Note: The implementation in this document is a simplified version and does not involve the distributed transactions. The implementation in TiDB is more complex than this. We will provide the detailed implementation of the transaction model later. Stay tuned!
TiDB is on top of TiKV. The storage engine at the bottom level for TiKV is RocksDB where data is stored in Key-Value pairs. A row in a table in the SQL layer needs to be encoded twice to get the final Key in RocksDB:
The Key after the first-pass encoding includes table ID and record ID. Using this Key can locate this specific row.
Based on the Key from the first encoding, the final Key after the second-pass encoding includes a globally monotone increasing timestamp which is the time it is written.

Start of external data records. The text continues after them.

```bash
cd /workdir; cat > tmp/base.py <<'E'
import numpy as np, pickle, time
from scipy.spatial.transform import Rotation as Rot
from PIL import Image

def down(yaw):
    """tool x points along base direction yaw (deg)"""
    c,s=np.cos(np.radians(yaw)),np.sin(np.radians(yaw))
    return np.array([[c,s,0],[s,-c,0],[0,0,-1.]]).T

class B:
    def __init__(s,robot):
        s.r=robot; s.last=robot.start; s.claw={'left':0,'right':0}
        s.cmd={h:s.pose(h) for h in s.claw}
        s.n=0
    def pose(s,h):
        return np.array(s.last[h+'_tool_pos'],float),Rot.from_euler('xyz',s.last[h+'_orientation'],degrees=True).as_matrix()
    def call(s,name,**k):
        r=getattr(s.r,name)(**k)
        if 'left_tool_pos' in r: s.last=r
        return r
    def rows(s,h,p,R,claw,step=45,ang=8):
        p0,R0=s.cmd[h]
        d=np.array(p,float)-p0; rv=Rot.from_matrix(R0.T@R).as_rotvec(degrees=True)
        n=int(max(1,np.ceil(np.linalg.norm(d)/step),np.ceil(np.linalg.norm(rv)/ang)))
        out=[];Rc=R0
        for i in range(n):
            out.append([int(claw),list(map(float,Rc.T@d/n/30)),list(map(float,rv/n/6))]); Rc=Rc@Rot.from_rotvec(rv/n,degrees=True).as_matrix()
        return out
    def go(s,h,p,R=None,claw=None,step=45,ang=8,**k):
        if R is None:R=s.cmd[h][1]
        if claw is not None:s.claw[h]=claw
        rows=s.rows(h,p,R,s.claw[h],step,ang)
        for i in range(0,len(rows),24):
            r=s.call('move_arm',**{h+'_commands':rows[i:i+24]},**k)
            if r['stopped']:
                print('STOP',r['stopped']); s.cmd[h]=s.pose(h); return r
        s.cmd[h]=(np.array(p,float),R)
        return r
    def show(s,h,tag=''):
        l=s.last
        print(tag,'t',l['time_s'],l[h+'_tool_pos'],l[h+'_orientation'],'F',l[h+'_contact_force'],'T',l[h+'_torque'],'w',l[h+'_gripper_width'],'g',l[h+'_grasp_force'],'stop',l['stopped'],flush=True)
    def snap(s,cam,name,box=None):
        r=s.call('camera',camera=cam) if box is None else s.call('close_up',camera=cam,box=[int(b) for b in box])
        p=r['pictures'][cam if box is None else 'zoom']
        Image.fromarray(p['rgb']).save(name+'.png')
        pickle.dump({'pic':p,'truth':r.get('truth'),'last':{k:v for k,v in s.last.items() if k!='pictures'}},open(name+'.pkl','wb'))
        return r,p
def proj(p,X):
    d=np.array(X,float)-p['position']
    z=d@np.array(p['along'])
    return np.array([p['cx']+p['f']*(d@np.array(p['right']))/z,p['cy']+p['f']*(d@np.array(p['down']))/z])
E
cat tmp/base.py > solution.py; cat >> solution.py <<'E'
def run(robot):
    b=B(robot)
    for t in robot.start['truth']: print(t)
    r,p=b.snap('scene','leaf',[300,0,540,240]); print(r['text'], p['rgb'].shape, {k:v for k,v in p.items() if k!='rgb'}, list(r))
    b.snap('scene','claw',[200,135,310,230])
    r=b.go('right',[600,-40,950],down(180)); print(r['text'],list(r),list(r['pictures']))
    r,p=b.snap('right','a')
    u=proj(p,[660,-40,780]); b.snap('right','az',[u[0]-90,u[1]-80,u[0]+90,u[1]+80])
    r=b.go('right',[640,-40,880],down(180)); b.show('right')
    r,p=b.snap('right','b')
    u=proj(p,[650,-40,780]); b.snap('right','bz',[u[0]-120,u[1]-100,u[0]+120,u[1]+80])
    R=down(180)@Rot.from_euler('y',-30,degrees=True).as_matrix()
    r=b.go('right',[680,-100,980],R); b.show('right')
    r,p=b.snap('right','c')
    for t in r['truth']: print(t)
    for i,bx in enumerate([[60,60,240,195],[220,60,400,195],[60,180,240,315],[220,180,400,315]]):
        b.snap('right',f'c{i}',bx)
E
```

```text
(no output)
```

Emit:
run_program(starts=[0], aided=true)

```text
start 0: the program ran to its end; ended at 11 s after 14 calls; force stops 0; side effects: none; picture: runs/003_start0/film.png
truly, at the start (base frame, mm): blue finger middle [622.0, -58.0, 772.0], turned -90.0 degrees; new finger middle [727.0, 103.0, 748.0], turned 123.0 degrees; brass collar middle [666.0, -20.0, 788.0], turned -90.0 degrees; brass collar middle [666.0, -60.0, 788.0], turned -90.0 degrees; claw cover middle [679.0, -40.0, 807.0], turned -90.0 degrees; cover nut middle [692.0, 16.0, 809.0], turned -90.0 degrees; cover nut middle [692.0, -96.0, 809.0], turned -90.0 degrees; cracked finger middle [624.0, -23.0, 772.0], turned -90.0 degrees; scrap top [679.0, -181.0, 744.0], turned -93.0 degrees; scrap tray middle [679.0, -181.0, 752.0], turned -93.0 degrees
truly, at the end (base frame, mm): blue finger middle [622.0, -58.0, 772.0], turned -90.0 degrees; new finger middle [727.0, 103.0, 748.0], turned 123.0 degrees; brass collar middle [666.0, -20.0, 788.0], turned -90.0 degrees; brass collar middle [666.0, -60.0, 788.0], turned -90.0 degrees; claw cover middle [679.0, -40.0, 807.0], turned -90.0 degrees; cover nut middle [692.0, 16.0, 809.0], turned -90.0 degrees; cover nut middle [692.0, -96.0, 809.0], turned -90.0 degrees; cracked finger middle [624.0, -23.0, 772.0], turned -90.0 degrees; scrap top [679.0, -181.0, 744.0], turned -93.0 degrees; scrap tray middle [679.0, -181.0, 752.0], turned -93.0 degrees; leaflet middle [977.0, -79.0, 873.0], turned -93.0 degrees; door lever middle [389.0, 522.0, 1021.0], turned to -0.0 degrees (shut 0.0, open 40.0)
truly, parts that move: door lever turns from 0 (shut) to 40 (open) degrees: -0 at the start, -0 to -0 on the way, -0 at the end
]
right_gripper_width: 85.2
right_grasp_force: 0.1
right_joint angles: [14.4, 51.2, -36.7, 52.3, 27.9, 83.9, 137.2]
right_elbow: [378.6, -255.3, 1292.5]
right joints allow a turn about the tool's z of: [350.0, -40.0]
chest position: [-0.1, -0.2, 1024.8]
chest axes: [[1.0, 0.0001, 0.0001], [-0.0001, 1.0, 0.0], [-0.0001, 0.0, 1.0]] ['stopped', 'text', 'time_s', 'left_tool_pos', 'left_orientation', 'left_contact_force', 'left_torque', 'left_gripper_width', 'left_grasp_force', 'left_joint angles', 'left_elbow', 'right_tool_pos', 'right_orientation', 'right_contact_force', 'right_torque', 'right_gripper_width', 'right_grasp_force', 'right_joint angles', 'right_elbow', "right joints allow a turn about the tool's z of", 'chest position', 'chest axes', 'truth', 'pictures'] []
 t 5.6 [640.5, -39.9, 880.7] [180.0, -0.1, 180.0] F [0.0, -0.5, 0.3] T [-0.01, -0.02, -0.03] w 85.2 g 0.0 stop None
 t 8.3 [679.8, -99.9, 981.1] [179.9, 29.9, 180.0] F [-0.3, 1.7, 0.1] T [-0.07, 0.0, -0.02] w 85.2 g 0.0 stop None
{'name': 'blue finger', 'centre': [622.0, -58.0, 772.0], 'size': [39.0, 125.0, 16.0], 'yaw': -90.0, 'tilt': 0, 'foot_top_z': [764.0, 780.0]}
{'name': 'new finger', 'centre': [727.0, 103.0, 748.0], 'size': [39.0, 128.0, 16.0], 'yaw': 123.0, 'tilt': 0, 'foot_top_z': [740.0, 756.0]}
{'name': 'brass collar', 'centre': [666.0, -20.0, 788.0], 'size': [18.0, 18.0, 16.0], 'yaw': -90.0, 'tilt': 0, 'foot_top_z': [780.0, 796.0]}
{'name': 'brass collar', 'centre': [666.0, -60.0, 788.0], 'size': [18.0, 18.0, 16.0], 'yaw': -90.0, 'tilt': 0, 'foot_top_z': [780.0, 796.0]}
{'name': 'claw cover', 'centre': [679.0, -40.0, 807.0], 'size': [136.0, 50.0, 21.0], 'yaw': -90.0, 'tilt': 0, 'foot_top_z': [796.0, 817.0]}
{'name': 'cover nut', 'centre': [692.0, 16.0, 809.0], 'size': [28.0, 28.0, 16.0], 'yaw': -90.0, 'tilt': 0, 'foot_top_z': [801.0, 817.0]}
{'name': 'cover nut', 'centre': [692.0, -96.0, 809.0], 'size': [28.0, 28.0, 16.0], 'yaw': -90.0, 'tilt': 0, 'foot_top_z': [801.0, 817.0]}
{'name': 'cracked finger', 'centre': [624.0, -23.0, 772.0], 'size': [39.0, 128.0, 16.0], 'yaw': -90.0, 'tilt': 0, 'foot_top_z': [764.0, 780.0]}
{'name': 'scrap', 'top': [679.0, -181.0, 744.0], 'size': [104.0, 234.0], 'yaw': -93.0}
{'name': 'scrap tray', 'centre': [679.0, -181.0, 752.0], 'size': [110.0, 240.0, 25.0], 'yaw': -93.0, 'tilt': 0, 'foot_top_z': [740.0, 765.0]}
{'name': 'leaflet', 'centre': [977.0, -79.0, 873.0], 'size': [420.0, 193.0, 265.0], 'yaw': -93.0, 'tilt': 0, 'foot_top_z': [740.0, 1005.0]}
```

All the Keys carry a globally unique timestamp, which means that the new writes cannot override the old ones. Even for the delete operations, the write is just a mark to delete, but the actual data is still there. The multiple versions of the data in the same row co-exist in RocksDB according to the time sequence.
When a Read transaction starts, a timestamp is allocated from the time allocator of the cluster. For this transaction, all the data written before this timestamp is visible while the data written after the transaction is invisible. In this way, the transaction can guarantee the Repeatable Read isolation level.
When a Read request is issued from TiDB to TiKV, the timestamp is carried by the request. When TiKV gets the timestamp, it compares the timestamp and the time of the different versions of the row to find the latest version that is no later than this timestamp and returns it to TiDB.
This is the simplified version of how TiDB implements MVCC.
Originally, TiDB reads data based on the historical time which is automatically obtained by the system as a transaction starts. Setting the
tidb_snapshot session variable is merely enabling TiDB to read data using the time specified by the user to replace the time automatically obtained by the system.
You might wonder that if all the versions are kept, will the space occupied by the data inflate indefinitely？This leads to how TiDB collects garbage.
TiDB collects garbage periodically and removes the data versions that are too old from RockDB. Therefore, the space occupied by the data won't inflate indefinitely.
Then how old will the data to be removed? The expiration time of the GC is controlled by configuring a parameter. You can set it to be 10 mins, 1 hour, 1 day or never. Therefore the History Read feature of TiDB is limited and only the data after the GC expiration time can be read. You might want to set the time to be as long as possible but this is not without any cost. The longer the expiration time, the more space will be occupied, and the Read performance will degrade. It depends on the business type and requirements as to how to configure the expiration time. If the data is very important and data safety is the top priority or there are very few data updates, it is recommended to set the expiration time to be long; if the data is not very important and the data updates are very frequent, it is recommended to set the expiration time to be short.
The History Read feature of TiDB exposes the native TiDB reading mechanism and allows users to use it in the simplest way. We hope this feature can help users create more values.